Quelque 177.000 civils se trouvent encore dans la ville et ses environs, selon l'Organisation internationale pour les migrations.
L'Union africaine a condamné "les crimes de guerre présumés et les meurtres de civils ciblés en raison de leur appartenance ethnique".
Lundi, le Haut-Commissariat de l'ONU aux droits de l'homme avait déjà alerté sur le "risque croissant d'atrocités motivées par des considérations ethniques" en rappelant le passé du Darfour, ensanglanté au début des années 2000 par les massacres, les viols et les razzias des milices arabes Janjawid dont sont issues les FSR.
Face aux flux d'images violentes qui circulent sur les réseaux sociaux, la branche politique des FSR a annoncé la formation d'un comité pour "vérifier l'authenticité des allégations et des vidéos", en affirmant que beaucoup étaient des montages de l'armée et de ses alliés.
Des "scènes choquantes" sont filmées "sans honte par les auteurs eux-mêmes", a dénoncé sur X le ministère soudanais des Affaires étrangères, aligné sur l'armée.
Le Humanitarian Research Lab de l'Université Yale (HRL), qui analyse des vidéos et des images satellite, conclut à "un processus systématique et intentionnel de nettoyage ethnique des communautés indigènes non arabes Fur, Zaghawa et Bartis, avec des déplacements forcés et des exécutions massives".
- "Le monde doit agir" -
Des observations satellite sur des talus jonchés de corps en périphérie de la ville corroborent notamment les vidéos d'exécutions sommaires de civils tentant de fuir, selon le rapport publié lundi par le HRL.
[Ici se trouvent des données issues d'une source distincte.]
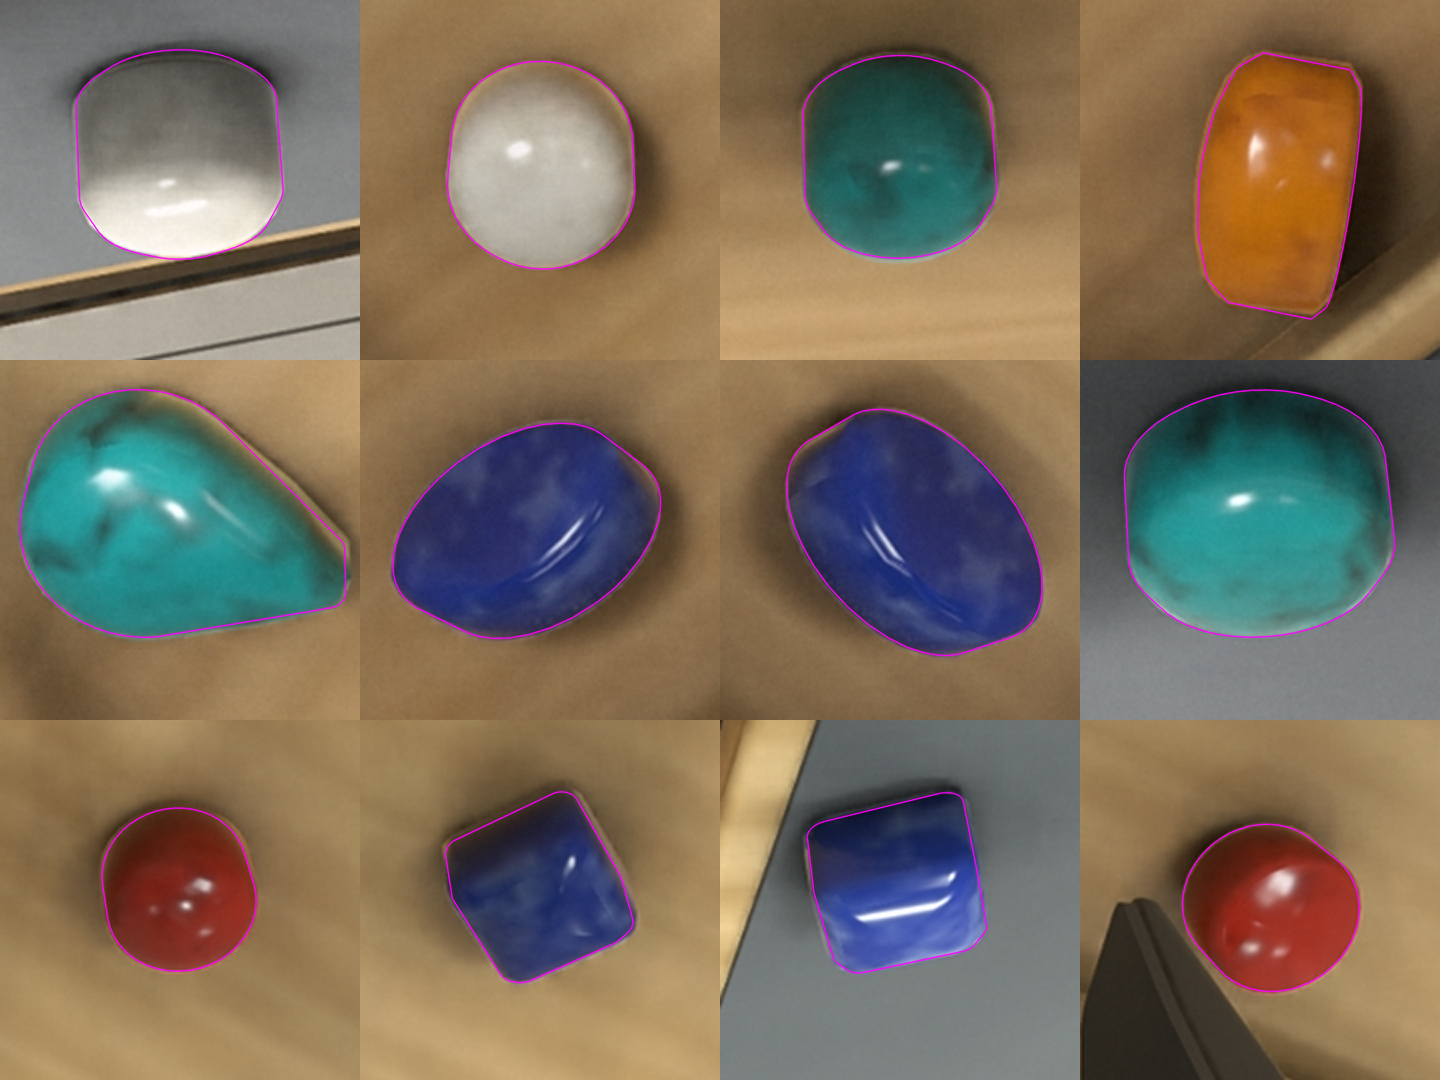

"Le niveau de violences et leur nombre au Darfour dépasse tout ce que j'ai vu jusqu'à présent", a déclaré à l'AFP Nathaniel Raymond, le directeur du HRL.
"Le monde doit agir immédiatement pour mettre la pression maximale sur les FSR et leurs soutiens, notamment les Emirats arabes unis, pour que cessent les tueries", affirme le HRL.
La perte d'El-Facher montre que "la voie politique est la seule option pour mettre fin à la guerre", a déclaré le conseiller présidentiel émirati Anwar Gargash, en appelant à la ratification du plan du groupe dit du "Quad" (Etats-Unis, Arabie saoudite, Egypte et Emirats).
Ce plan prévoit la formation d'un gouvernement civil de transition en y excluant le gouvernement pro-armée actuel et les FSR.
La situation est d'autant plus complexe que les belligérants bénéficient chacun de soutiens étrangers cherchant à peser sur un pays riche en or.
Les FSR ont reçu armes et drones des Emirats arabes unis, d'après des rapports de l'ONU, tandis que l'armée a bénéficié de l'appui de l'Egypte, de l'Arabie saoudite, de l'Iran et de la Turquie, selon des observateurs. Tous nient toute implication.